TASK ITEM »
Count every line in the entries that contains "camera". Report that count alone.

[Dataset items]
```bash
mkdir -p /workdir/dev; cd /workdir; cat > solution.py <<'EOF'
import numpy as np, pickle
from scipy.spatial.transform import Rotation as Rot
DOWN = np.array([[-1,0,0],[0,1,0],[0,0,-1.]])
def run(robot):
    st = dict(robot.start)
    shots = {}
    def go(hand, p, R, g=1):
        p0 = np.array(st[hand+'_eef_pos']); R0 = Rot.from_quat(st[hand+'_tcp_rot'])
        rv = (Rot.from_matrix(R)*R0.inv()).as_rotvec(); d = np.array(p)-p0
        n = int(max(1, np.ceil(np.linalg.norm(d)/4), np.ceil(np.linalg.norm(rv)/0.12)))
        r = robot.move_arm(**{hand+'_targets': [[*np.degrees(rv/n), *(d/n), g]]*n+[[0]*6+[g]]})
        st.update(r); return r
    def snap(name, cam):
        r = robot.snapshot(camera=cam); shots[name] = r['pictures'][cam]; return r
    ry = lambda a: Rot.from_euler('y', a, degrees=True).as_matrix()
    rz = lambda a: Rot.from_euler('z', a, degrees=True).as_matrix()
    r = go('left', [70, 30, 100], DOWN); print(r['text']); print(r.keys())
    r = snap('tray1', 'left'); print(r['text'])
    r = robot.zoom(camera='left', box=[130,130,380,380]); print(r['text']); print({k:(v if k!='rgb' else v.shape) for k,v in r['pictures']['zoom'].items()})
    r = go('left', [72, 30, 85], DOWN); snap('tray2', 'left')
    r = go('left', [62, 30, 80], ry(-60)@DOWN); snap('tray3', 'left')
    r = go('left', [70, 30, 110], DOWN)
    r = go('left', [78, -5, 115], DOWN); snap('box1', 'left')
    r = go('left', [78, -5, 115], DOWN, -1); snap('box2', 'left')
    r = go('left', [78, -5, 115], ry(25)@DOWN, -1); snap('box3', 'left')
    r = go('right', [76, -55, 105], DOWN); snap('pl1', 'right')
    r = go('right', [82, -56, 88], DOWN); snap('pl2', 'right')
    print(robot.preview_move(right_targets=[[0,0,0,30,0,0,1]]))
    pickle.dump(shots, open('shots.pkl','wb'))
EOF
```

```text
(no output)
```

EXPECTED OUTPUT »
2